The sleek Dwarka metro station towers against the industrial landscape of Delhi, a busy stop on the city’s modern train network, which moves millions of people every day. Just outside, the road is bustling with rickshaws, ready to drive passengers to their next stop for as little as 20 rupees (21p). Moving on three wheels is a popular way of navigating the Indian capital and other major cities, where huge traffic jams mean you can get stuck at any point of the journey if you are traveling by car.
For long distances, you can hop on an “auto” rickshaw powered by a conventional engine; for a short trip there are pedal and electric rickshaws. And while e-rickshaws are still a relatively rare sight, the humble three-wheeler is ushering in India‘s electric revolution.

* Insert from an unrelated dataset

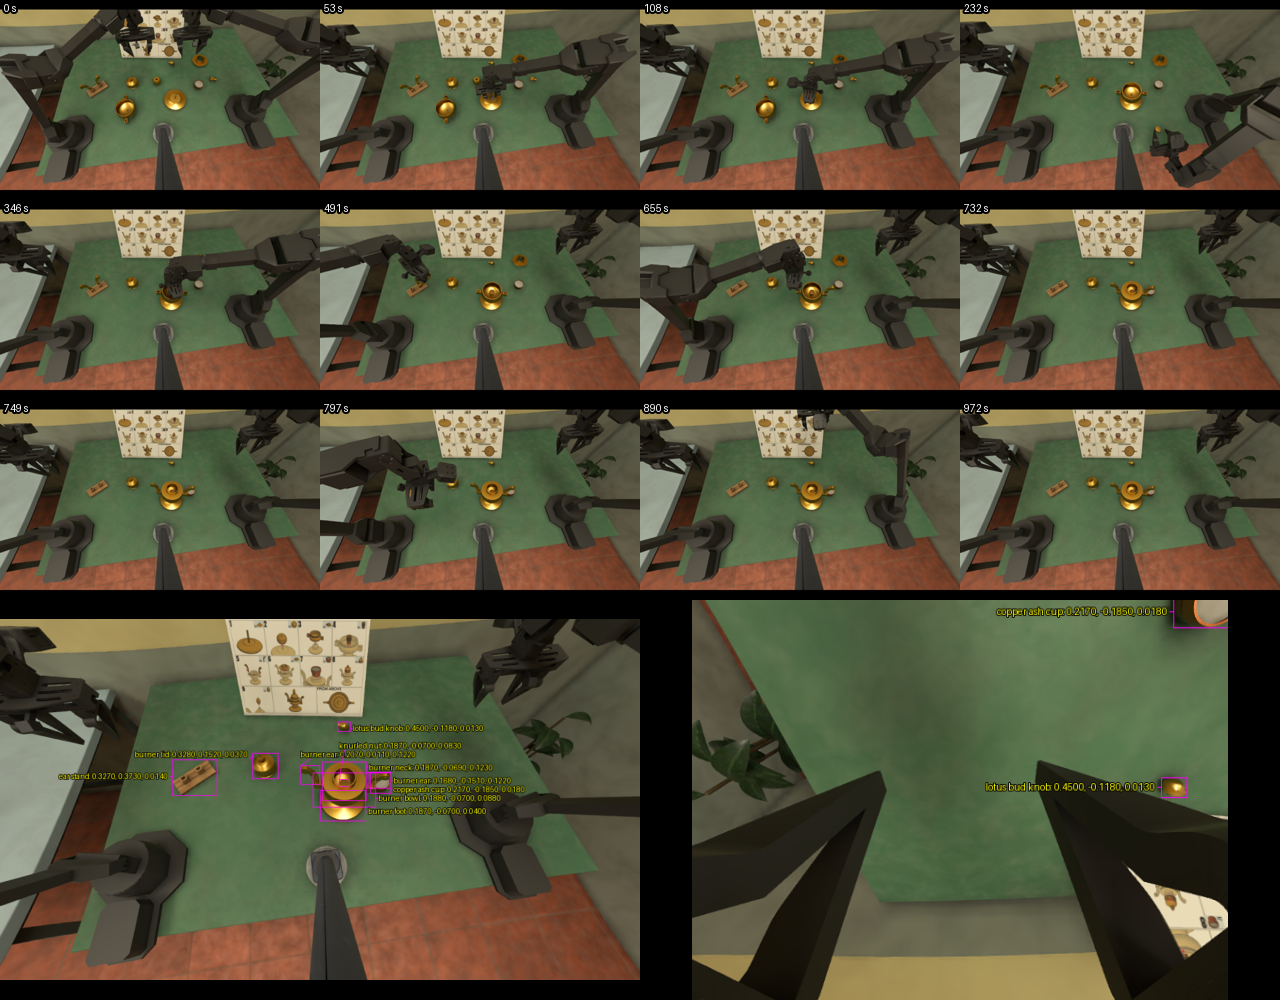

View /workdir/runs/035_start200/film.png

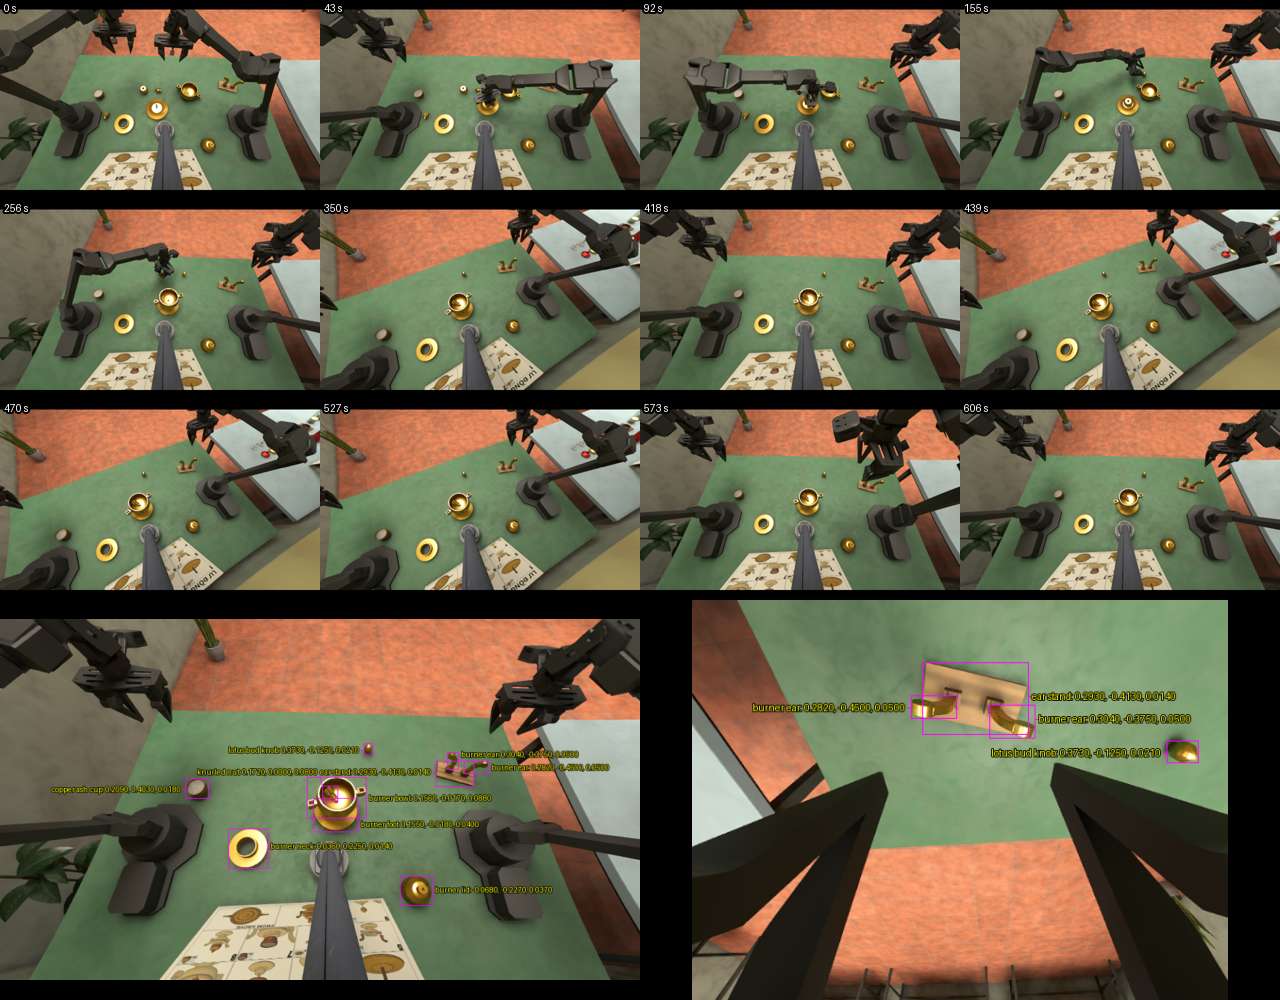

In regions such as Europe and China, cars dominate the electric vehicle market. In contrast, “Indian electrification is not a car story at all. It’s an e-rickshaw and a two-wheeler story,” says Akshima Ghate, a lead researcher at the non-profit Rocky Mountain Institute based in Delhi. This perhaps isn’t surprising as car ownership in India is low, at around 20 cars per 1,000 people, compared with more than 800 per 1,000 in the United States.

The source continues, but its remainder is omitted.